Hammitte v. Livesay

Decision Date20 January 1971
Docket NumberNo. 20195.,20195.
Citation436 F.2d 1134
PartiesLoretta HAMMITTE, Administratrix, Estate of Arlie Hammitte, Plaintiff-Appellant, v. Chester LIVESAY and Ralph Carl Lynch, Defendants-Appellees.
CourtU.S. Court of Appeals — Sixth Circuit

James S. Greene, Jr., Harlan, Ky., for plaintiff-appellant; Greene & Forester, Harlan, Ky., on brief.

William A. Watson, Middlesboro, Ky., for defendants-appellees; Watson & Watson, Middlesboro, Ky., on brief.

Before WEICK and McCREE, Circuit Judges, and O'SULLIVAN, Senior Circuit Judge.

O'SULLIVAN, Senior Circuit Judge.

Plaintiff-appellant appeals from a judgment for defendants-appellees, entered upon a jury verdict. The action had been commenced by the now deceased Arlie Hammitte, charging that he had been injured when an automobile in which he was a passenger came into collision with a truck being driven by defendant-appellee Lynch, in the course of the latter's employment by defendant Livesay. Two issues were submitted to the jury — whether the driver of the Hammitte automobile had been guilty of contributory negligence — and whether Arlie Hammitte suffered any injuries as a result of the collision. The District Judge told the jury that defendant Lynch was guilty of negligence as a matter of law. The jury's verdict merely recited "We, the jury, find for the defendants Chester Livesay and Ralph Carl Lynch," without indicating whether the verdict was the product of a finding that Hammitte's driver was guilty of contributory negligence, or that Hammitte suffered no injuries, or both.

The errors charged by the appellant are first, the refusal of the District Judge to tell the jury:

"The court instructs the jury as a matter of law that the defendants Chester Livesay and Ralph Carl Lynch are liable in damages to the plaintiff Arlie Hammitte for any injuries to his person and property which he may have sustained in the motor vehicle collision described in the evidence of this case."

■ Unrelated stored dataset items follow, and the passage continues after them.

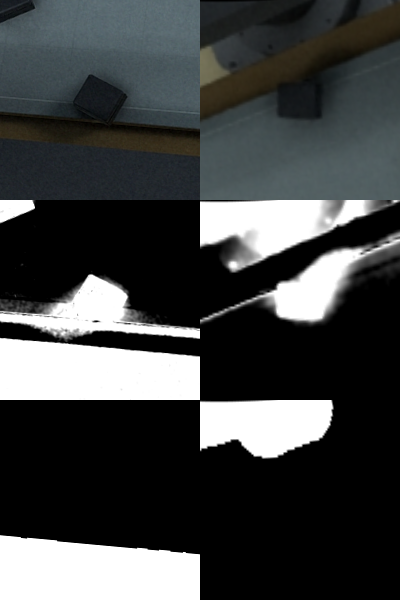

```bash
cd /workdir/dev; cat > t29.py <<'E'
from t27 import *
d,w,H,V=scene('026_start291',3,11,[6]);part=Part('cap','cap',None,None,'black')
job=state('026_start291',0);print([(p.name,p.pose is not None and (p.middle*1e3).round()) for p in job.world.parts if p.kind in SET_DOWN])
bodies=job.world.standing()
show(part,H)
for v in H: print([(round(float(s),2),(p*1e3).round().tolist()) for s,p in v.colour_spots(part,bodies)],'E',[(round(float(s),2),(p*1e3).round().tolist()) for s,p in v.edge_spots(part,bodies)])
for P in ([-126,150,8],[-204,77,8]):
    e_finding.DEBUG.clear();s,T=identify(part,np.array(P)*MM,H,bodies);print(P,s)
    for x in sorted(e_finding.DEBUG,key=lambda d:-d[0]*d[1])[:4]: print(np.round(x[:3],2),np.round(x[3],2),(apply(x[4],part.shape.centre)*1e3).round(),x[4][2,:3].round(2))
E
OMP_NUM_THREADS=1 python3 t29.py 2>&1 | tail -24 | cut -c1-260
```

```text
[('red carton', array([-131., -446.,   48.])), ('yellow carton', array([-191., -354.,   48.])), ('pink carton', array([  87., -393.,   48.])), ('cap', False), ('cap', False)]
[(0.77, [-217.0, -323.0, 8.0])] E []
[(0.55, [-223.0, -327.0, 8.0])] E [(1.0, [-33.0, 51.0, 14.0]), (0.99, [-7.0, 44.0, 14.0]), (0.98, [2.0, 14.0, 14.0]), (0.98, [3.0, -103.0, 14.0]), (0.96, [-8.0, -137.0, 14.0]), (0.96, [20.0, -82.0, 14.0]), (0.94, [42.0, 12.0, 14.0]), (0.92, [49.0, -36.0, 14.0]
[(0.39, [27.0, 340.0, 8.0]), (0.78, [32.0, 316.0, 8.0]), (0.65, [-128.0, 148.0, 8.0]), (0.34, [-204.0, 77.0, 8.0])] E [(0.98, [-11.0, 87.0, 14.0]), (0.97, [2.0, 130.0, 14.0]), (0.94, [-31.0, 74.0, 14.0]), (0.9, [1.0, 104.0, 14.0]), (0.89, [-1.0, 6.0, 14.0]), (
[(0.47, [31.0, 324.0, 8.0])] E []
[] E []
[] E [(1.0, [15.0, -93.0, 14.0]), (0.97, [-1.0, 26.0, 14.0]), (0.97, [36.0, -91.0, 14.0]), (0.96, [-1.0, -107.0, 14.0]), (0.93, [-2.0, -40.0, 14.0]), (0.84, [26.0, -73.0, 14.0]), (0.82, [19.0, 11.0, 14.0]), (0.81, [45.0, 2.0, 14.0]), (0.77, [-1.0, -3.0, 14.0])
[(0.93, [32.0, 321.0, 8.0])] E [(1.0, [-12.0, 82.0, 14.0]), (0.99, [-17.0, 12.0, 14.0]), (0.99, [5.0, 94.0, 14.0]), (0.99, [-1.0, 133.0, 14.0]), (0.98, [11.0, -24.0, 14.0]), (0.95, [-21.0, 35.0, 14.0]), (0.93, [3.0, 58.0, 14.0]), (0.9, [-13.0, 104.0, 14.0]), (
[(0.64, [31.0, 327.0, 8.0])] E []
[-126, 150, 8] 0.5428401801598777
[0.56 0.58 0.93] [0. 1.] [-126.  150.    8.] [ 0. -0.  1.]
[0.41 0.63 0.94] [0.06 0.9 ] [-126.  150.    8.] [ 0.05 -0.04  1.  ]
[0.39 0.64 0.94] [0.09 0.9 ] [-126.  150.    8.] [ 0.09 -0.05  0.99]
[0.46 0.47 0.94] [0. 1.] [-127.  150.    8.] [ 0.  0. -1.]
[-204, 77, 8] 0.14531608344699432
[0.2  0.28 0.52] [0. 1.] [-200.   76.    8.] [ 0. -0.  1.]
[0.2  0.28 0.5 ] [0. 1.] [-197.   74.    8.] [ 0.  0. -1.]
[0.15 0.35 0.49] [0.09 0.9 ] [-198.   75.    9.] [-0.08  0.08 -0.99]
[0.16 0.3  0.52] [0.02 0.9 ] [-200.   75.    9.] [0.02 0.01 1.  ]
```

and second, his giving of the following instruction:

"The defendants have interposed two defenses to the plaintiff\'s claim: First — they contend that the plaintiff\'s driver had the last clear chance to avoid the injury; i. e., that regardless of the negligence of the defendants, the plaintiff\'s driver, Earl White, could have avoided said collision, had he exercised ordinary care after he saw the truck driven by defendant Lynch, or by the exercise of ordinary care could have seen said truck in a position of peril upon the highway.
* * * * * *
"If the jury believe that Earl White, the driver of the Hammitte car, saw or by the exercise of ordinary care could have discovered defendant\'s motor truck coming onto the highway in time to have avoided colliding with same, by use of the means at his command or within his control, had he exercised ordinary care after he saw or could have seen said truck in a position of peril on the highway, then you will find for the defendants; but unless you so believe, you will find for the plaintiff."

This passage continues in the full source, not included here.